Ms Shanbaug was 25 years old when she was sodomised by a KEM hospital cleaner who strangled her with metal chains and left her to die on 27 November 1973.

She survived, but spent the rest of her life in hospital, force fed twice a day. “My broken, battered baby bird finally flew away. And she gave India a passive euthanasia law before doing so,” journalist and author Pinki Virani, who wrote Aruna’s Story, a book on the nurse’s plight said

There is an outpouring of sympathy for Aruna Shanbaug on Twitter. Many feel that she “should have been allowed to go much earlier”. Most Twitter users also agree that the absence of the “right to die” in India’s legal system compounded her misery.

One Twitter user says Shanbaug’s case “represents everything that is wrong with India’s society”.

Others highlight that she was brutally raped and then had to live in a vegetative state for 42 years because several campaigns in support of euthanasia “just fell on deaf years”.

Some say that her ordeal “will always shame India”, while others are hopeful that her story will once again reignite the debate on euthanasia.

 

Ms Virani filed the case which was rejected by the Supreme Court in 2011. She had argued that Ms Shanbaug was “virtually a dead person” and should be allowed to die.

Ms Shanbaug’s parents died many years ago and other relatives had not maintained contact with her, Ms Virani said.

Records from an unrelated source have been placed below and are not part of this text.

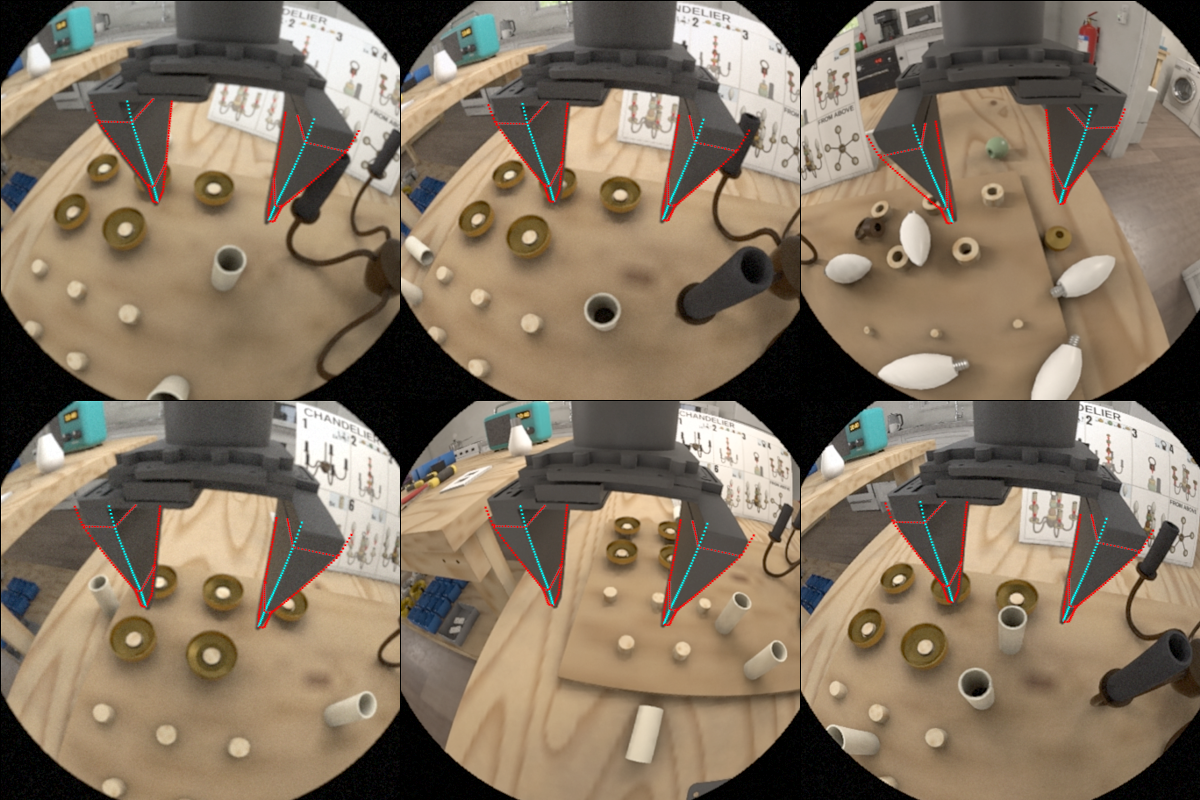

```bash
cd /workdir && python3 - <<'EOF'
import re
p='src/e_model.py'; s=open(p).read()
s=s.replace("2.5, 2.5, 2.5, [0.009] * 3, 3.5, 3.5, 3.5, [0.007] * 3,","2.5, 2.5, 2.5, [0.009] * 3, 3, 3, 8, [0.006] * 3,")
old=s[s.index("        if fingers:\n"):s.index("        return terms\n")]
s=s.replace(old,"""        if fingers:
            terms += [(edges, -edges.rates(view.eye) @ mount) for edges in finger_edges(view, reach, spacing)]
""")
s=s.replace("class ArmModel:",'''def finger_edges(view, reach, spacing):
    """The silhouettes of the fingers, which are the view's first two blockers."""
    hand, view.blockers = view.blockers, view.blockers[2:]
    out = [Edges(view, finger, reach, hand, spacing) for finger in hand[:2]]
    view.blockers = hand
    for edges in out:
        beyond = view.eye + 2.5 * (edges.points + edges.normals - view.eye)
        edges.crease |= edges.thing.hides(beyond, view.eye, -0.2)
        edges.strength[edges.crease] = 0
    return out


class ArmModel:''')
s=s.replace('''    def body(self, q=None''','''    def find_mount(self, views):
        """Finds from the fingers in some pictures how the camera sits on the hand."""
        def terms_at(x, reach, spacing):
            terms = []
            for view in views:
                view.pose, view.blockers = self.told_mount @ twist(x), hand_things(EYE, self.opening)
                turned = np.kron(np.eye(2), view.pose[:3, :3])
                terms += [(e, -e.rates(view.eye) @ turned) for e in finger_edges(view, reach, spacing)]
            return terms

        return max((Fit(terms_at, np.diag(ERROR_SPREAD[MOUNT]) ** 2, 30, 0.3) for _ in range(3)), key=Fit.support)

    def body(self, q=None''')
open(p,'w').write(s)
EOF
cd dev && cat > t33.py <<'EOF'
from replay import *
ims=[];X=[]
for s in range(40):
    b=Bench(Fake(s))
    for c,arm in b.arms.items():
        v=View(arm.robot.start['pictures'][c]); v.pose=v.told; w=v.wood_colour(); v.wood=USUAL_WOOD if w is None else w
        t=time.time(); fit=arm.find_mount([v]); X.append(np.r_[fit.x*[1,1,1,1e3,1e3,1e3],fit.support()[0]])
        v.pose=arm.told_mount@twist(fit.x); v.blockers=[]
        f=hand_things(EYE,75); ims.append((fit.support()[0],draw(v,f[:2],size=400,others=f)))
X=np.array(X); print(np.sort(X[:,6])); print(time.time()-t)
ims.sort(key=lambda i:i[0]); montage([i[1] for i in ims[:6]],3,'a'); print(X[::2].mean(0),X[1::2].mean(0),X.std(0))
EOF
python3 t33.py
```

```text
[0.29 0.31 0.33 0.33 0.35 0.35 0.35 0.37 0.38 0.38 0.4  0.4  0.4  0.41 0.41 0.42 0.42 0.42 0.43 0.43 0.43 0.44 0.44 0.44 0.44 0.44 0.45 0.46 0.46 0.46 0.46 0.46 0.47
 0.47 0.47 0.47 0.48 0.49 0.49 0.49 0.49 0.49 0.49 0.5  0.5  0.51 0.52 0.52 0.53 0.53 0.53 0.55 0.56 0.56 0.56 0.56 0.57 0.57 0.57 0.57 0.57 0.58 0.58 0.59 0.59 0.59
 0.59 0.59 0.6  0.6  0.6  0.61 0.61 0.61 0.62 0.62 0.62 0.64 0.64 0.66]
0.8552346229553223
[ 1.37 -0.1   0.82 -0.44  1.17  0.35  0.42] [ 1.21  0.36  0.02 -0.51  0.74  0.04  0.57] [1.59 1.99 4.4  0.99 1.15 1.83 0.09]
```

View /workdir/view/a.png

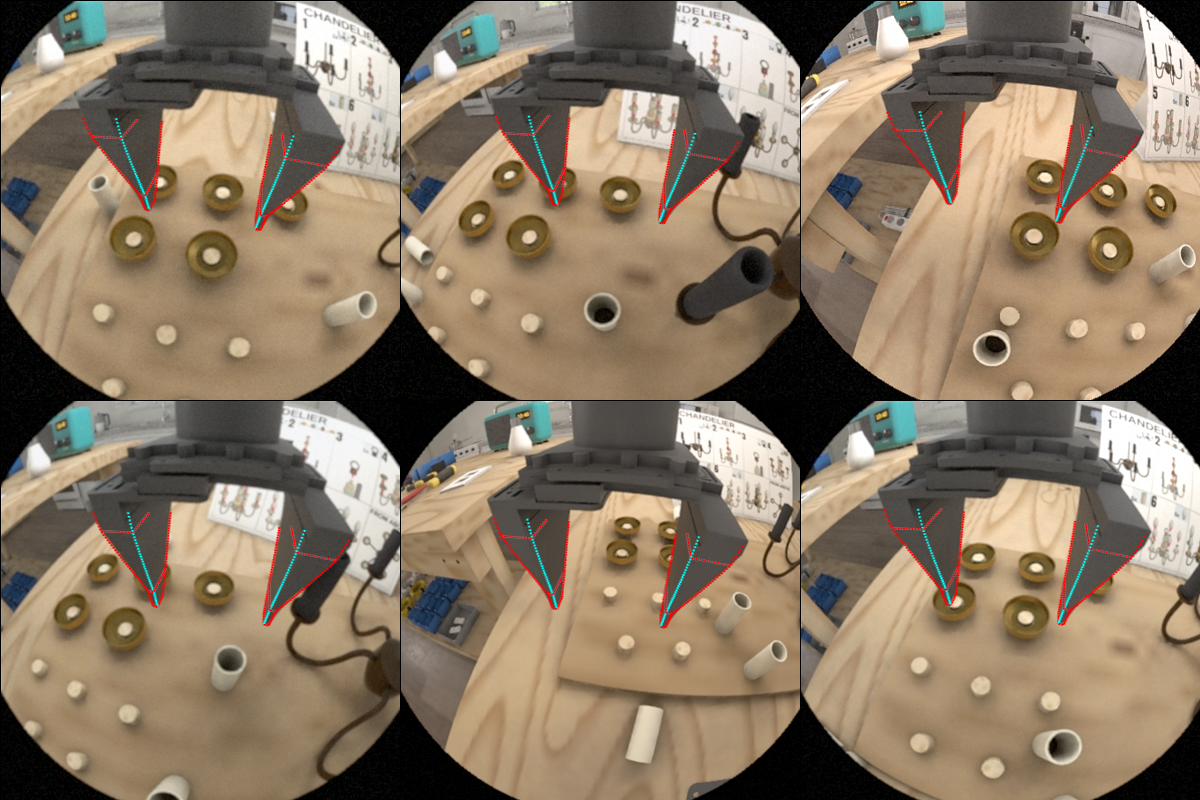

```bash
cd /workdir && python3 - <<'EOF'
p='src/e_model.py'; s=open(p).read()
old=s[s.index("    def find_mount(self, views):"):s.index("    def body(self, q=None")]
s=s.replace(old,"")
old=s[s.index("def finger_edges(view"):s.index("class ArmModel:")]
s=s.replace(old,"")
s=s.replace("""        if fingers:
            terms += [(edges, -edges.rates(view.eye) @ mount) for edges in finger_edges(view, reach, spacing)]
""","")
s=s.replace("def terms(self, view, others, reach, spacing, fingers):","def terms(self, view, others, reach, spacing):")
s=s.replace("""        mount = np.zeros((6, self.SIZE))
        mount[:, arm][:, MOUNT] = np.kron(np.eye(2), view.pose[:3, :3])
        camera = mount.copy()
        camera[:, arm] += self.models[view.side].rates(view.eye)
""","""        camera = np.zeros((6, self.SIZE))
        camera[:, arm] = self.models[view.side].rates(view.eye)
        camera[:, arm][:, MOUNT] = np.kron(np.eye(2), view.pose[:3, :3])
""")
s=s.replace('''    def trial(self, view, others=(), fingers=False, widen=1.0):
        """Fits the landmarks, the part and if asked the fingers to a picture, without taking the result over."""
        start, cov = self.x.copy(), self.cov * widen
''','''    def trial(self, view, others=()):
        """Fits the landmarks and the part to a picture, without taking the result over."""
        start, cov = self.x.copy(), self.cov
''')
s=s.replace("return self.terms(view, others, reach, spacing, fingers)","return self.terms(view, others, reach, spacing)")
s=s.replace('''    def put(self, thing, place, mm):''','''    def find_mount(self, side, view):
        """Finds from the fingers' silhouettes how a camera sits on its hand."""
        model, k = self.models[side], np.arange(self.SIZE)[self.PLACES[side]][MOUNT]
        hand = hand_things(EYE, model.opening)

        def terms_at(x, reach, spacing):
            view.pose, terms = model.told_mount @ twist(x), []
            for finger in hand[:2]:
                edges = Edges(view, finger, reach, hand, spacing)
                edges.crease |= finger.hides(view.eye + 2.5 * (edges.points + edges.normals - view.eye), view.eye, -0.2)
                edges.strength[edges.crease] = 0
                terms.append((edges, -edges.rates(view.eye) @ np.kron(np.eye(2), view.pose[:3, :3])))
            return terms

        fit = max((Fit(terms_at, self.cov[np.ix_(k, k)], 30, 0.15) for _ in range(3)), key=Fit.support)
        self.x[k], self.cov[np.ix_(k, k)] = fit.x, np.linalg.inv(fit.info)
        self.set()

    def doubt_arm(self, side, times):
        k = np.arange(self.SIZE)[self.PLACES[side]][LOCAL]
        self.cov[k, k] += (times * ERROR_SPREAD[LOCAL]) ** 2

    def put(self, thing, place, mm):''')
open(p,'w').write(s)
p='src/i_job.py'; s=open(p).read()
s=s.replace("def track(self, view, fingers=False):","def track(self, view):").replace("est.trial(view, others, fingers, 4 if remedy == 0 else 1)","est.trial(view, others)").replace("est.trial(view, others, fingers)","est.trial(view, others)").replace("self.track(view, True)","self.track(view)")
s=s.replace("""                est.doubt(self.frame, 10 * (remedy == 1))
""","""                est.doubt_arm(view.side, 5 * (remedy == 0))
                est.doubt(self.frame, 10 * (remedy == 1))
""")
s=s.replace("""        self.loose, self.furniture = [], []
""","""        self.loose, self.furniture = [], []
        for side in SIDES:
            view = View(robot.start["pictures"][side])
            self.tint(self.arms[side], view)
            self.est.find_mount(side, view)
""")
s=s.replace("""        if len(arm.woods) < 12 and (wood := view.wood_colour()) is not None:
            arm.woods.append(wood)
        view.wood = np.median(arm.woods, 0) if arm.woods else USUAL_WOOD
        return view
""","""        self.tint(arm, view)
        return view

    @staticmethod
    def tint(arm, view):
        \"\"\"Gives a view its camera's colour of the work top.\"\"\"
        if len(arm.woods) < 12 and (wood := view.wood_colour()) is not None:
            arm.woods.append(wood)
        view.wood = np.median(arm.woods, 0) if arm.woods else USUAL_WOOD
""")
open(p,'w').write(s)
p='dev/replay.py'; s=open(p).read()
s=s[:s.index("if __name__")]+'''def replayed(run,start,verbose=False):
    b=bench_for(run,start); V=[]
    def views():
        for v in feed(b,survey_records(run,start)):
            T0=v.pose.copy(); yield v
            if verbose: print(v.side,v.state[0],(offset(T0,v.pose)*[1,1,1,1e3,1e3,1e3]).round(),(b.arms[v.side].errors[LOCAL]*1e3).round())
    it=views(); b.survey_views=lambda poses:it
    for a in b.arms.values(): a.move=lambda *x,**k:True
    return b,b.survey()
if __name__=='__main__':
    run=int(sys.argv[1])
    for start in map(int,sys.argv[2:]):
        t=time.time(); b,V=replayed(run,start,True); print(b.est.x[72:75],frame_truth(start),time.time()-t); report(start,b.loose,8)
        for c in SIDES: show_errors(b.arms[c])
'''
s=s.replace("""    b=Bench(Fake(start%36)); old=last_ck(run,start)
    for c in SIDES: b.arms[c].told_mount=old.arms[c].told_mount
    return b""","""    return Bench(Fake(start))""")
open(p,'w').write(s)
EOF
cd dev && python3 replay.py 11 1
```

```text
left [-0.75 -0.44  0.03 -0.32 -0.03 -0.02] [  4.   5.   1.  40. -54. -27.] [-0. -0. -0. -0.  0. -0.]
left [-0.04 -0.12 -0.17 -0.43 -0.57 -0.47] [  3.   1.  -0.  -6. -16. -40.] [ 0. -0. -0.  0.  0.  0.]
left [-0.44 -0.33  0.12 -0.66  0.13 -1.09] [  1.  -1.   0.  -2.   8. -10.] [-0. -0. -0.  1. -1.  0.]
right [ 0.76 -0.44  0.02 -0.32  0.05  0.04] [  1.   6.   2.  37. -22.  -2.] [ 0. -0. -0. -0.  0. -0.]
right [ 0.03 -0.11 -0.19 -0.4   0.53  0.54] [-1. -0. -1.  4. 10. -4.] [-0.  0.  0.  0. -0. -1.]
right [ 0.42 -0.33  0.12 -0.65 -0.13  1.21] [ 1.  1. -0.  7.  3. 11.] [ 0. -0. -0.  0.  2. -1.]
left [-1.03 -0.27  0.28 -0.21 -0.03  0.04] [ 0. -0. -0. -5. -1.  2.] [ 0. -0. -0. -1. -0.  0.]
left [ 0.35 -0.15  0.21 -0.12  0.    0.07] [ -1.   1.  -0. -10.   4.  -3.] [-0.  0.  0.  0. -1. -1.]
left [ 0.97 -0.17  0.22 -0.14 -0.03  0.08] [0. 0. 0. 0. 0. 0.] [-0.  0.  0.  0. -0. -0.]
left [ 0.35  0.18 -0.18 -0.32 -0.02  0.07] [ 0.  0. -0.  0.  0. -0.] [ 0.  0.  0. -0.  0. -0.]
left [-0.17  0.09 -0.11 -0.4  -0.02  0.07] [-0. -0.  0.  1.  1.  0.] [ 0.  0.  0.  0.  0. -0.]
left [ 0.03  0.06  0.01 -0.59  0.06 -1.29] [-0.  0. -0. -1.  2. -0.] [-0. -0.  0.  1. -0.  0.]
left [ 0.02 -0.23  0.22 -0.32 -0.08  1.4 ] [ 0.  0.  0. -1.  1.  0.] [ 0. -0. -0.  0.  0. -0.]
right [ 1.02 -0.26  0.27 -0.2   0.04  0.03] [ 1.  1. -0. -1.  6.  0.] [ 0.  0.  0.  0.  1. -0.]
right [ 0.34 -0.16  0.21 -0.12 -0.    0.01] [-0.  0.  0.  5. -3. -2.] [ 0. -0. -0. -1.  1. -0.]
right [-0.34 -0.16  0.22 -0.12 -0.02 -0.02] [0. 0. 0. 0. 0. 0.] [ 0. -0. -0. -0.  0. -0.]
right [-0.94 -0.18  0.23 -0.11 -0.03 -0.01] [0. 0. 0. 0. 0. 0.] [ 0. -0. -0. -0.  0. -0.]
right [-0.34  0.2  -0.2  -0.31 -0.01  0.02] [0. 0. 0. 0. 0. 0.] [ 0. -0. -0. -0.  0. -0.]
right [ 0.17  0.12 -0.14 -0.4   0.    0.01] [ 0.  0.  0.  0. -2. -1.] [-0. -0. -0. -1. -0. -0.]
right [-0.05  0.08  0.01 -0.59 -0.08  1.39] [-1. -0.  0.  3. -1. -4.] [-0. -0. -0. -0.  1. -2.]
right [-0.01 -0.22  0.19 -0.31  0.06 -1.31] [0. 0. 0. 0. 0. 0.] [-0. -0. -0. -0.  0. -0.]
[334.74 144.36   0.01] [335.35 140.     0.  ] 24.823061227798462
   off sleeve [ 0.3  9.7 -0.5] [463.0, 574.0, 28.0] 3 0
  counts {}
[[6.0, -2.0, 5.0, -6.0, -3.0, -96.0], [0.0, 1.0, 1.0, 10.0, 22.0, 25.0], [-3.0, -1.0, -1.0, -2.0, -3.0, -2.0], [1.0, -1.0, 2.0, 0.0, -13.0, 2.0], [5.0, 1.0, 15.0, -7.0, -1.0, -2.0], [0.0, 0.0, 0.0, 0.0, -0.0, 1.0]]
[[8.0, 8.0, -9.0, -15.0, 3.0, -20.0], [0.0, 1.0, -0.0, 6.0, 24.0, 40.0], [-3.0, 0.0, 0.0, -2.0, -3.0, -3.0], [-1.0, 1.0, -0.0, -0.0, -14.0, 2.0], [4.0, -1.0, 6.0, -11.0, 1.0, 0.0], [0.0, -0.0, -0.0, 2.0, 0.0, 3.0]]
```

She wanted the court to issue instructions to the hospital to stop feeding Ms Shanbaug.

But hospital authorities told the court that Ms Shanbaug “accepts food… and responds by facial expressions” and responds to “commands intermittently by making sounds”.

Doctors say patients in a vegetative state are awake, not in a coma, but have no awareness because of severe brain damage.

Lawyer Shekhar Nafade, who represented Ms Virani in the Supreme Court said that he felt “relieved for Aruna”.

Ms Shanbaug’s attacker, Sohanlal Bharta Walmiki, was not even charged for raping her since sodomy was not considered rape under Indian laws at the time.

He was freed after serving a seven-year-sentence for robbery and attempted murder.